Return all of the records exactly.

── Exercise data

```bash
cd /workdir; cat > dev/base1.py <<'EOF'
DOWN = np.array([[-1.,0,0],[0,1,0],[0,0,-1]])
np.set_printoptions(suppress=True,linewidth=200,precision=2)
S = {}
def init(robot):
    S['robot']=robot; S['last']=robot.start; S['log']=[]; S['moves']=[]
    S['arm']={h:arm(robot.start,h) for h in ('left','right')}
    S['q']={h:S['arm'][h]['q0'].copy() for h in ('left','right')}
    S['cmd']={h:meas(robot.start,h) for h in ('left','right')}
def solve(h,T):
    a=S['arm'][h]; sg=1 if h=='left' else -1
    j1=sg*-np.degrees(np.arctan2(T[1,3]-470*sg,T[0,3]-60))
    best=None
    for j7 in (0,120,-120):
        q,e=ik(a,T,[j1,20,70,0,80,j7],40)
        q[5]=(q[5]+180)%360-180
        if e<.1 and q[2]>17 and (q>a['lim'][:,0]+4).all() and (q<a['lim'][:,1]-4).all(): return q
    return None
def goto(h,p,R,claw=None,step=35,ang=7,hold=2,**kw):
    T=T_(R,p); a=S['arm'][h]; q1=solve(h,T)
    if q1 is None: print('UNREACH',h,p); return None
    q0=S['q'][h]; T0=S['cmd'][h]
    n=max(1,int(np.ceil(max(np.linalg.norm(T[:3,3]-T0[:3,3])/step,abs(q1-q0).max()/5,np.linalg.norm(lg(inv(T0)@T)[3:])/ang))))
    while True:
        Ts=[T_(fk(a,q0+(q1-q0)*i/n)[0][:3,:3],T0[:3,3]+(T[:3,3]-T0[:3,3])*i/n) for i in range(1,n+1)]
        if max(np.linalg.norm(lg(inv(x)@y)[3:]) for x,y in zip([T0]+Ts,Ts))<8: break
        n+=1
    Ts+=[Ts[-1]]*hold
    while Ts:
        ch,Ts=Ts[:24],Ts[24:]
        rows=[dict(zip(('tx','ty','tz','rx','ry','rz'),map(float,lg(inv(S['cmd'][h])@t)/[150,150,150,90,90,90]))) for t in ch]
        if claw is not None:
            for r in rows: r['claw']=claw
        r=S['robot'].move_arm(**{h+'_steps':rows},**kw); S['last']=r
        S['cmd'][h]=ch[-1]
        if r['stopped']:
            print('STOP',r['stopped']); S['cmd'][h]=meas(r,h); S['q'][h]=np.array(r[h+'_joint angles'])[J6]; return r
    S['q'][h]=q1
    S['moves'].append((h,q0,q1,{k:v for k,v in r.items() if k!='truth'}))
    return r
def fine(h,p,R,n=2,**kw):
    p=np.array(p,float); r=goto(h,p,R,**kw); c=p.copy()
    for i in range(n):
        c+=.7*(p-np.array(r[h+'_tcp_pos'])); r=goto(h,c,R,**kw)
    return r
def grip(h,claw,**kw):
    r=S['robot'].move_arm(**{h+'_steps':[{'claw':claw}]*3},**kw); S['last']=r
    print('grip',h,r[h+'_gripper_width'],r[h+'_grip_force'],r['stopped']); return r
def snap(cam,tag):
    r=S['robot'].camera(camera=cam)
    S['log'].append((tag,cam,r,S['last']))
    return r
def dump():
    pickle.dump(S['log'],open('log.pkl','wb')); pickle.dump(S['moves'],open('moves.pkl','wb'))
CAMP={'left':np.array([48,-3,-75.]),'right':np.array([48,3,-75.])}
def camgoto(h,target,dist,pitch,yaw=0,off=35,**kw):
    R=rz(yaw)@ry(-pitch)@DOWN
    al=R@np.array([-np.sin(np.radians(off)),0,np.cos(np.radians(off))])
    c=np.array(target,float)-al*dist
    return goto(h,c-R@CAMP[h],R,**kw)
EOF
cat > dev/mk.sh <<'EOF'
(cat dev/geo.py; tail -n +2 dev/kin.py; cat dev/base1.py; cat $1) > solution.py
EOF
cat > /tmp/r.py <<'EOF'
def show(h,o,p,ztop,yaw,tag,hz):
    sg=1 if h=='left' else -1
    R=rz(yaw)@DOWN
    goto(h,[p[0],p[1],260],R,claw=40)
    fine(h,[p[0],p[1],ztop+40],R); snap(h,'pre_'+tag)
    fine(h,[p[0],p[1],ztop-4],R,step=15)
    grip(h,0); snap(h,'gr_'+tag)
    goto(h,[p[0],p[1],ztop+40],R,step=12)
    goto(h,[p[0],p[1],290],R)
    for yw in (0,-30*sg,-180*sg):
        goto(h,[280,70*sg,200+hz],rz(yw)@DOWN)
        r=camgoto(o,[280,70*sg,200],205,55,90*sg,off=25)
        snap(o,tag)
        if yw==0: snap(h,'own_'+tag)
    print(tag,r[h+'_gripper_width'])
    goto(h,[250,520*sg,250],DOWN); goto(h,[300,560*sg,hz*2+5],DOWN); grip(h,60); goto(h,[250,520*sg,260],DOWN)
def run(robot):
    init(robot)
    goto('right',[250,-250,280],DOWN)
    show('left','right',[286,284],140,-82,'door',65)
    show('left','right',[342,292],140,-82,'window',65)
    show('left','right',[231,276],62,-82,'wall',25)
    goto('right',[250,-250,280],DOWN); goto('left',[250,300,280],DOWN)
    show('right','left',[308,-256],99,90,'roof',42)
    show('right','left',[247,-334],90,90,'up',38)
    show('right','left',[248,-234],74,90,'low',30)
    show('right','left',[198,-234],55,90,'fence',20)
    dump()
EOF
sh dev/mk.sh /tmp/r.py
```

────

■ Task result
```bash
cd /workdir; cat > dev/base1.py <<'EOF'
DOWN = np.array([[-1.,0,0],[0,1,0],[0,0,-1]])
np.set_printoptions(suppress=True,linewidth=200,precision=2)
S = {}
def init(robot):
    S['robot']=robot; S['last']=robot.start; S['log']=[]; S['moves']=[]
    S['arm']={h:arm(robot.start,h) for h in ('left','right')}
    S['q']={h:S['arm'][h]['q0'].copy() for h in ('left','right')}
    S['cmd']={h:meas(robot.start,h) for h in ('left','right')}
def solve(h,T):
    a=S['arm'][h]; sg=1 if h=='left' else -1
    j1=sg*-np.degrees(np.arctan2(T[1,3]-470*sg,T[0,3]-60))
    best=None
    for j7 in (0,120,-120):
        q,e=ik(a,T,[j1,20,70,0,80,j7],40)
        q[5]=(q[5]+180)%360-180
        if e<.1 and q[2]>17 and (q>a['lim'][:,0]+4).all() and (q<a['lim'][:,1]-4).all(): return q
    return None
def goto(h,p,R,claw=None,step=35,ang=7,hold=2,**kw):
    T=T_(R,p); a=S['arm'][h]; q1=solve(h,T)
    if q1 is None: print('UNREACH',h,p); return None
    q0=S['q'][h]; T0=S['cmd'][h]
    n=max(1,int(np.ceil(max(np.linalg.norm(T[:3,3]-T0[:3,3])/step,abs(q1-q0).max()/5,np.linalg.norm(lg(inv(T0)@T)[3:])/ang))))
    while True:
        Ts=[T_(fk(a,q0+(q1-q0)*i/n)[0][:3,:3],T0[:3,3]+(T[:3,3]-T0[:3,3])*i/n) for i in range(1,n+1)]
        if max(np.linalg.norm(lg(inv(x)@y)[3:]) for x,y in zip([T0]+Ts,Ts))<8: break
        n+=1
    Ts+=[Ts[-1]]*hold
    while Ts:
        ch,Ts=Ts[:24],Ts[24:]
        rows=[dict(zip(('tx','ty','tz','rx','ry','rz'),map(float,lg(inv(S['cmd'][h])@t)/[150,150,150,90,90,90]))) for t in ch]
        if claw is not None:
            for r in rows: r['claw']=claw
        r=S['robot'].move_arm(**{h+'_steps':rows},**kw); S['last']=r
        S['cmd'][h]=ch[-1]
        if r['stopped']:
            print('STOP',r['stopped']); S['cmd'][h]=meas(r,h); S['q'][h]=np.array(r[h+'_joint angles'])[J6]; return r
    S['q'][h]=q1
    S['moves'].append((h,q0,q1,{k:v for k,v in r.items() if k!='truth'}))
    return r
def fine(h,p,R,n=2,**kw):
    p=np.array(p,float); r=goto(h,p,R,**kw); c=p.copy()
    for i in range(n):
        c+=.7*(p-np.array(r[h+'_tcp_pos'])); r=goto(h,c,R,**kw)
    return r
def grip(h,claw,**kw):
    r=S['robot'].move_arm(**{h+'_steps':[{'claw':claw}]*3},**kw); S['last']=r
    print('grip',h,r[h+'_gripper_width'],r[h+'_grip_force'],r['stopped']); return r
def snap(cam,tag):
    r=S['robot'].camera(camera=cam)
    S['log'].append((tag,cam,r,S['last']))
    return r
def dump():
    pickle.dump(S['log'],open('log.pkl','wb')); pickle.dump(S['moves'],open('moves.pkl','wb'))
CAMP={'left':np.array([48,-3,-75.]),'right':np.array([48,3,-75.])}
def camgoto(h,target,dist,pitch,yaw=0,off=35,**kw):
    R=rz(yaw)@ry(-pitch)@DOWN
    al=R@np.array([-np.sin(np.radians(off)),0,np.cos(np.radians(off))])
    c=np.array(target,float)-al*dist
    return goto(h,c-R@CAMP[h],R,**kw)
EOF
cat > dev/mk.sh <<'EOF'
(cat dev/geo.py; tail -n +2 dev/kin.py; cat dev/base1.py; cat $1) > solution.py
EOF
cat > /tmp/r.py <<'EOF'
def show(h,o,p,ztop,yaw,tag,hz):
    sg=1 if h=='left' else -1
    R=rz(yaw)@DOWN
    goto(h,[p[0],p[1],260],R,claw=40)
    fine(h,[p[0],p[1],ztop+40],R); snap(h,'pre_'+tag)
    fine(h,[p[0],p[1],ztop-4],R,step=15)
    grip(h,0); snap(h,'gr_'+tag)
    goto(h,[p[0],p[1],ztop+40],R,step=12)
    goto(h,[p[0],p[1],290],R)
    for yw in (0,-30*sg,-180*sg):
        goto(h,[280,70*sg,200+hz],rz(yw)@DOWN)
        r=camgoto(o,[280,70*sg,200],205,55,90*sg,off=25)
        snap(o,tag)
        if yw==0: snap(h,'own_'+tag)
    print(tag,r[h+'_gripper_width'])
    goto(h,[250,520*sg,250],DOWN); goto(h,[300,560*sg,hz*2+5],DOWN); grip(h,60); goto(h,[250,520*sg,260],DOWN)
def run(robot):
    init(robot)
    goto('right',[250,-250,280],DOWN)
    show('left','right',[286,284],140,-82,'door',65)
    show('left','right',[342,292],140,-82,'window',65)
    show('left','right',[231,276],62,-82,'wall',25)
    goto('right',[250,-250,280],DOWN); goto('left',[250,300,280],DOWN)
    show('right','left',[308,-256],99,90,'roof',42)
    show('right','left',[247,-334],90,90,'up',38)
    show('right','left',[248,-234],74,90,'low',30)
    show('right','left',[198,-234],55,90,'fence',20)
    dump()
EOF
sh dev/mk.sh /tmp/r.py
```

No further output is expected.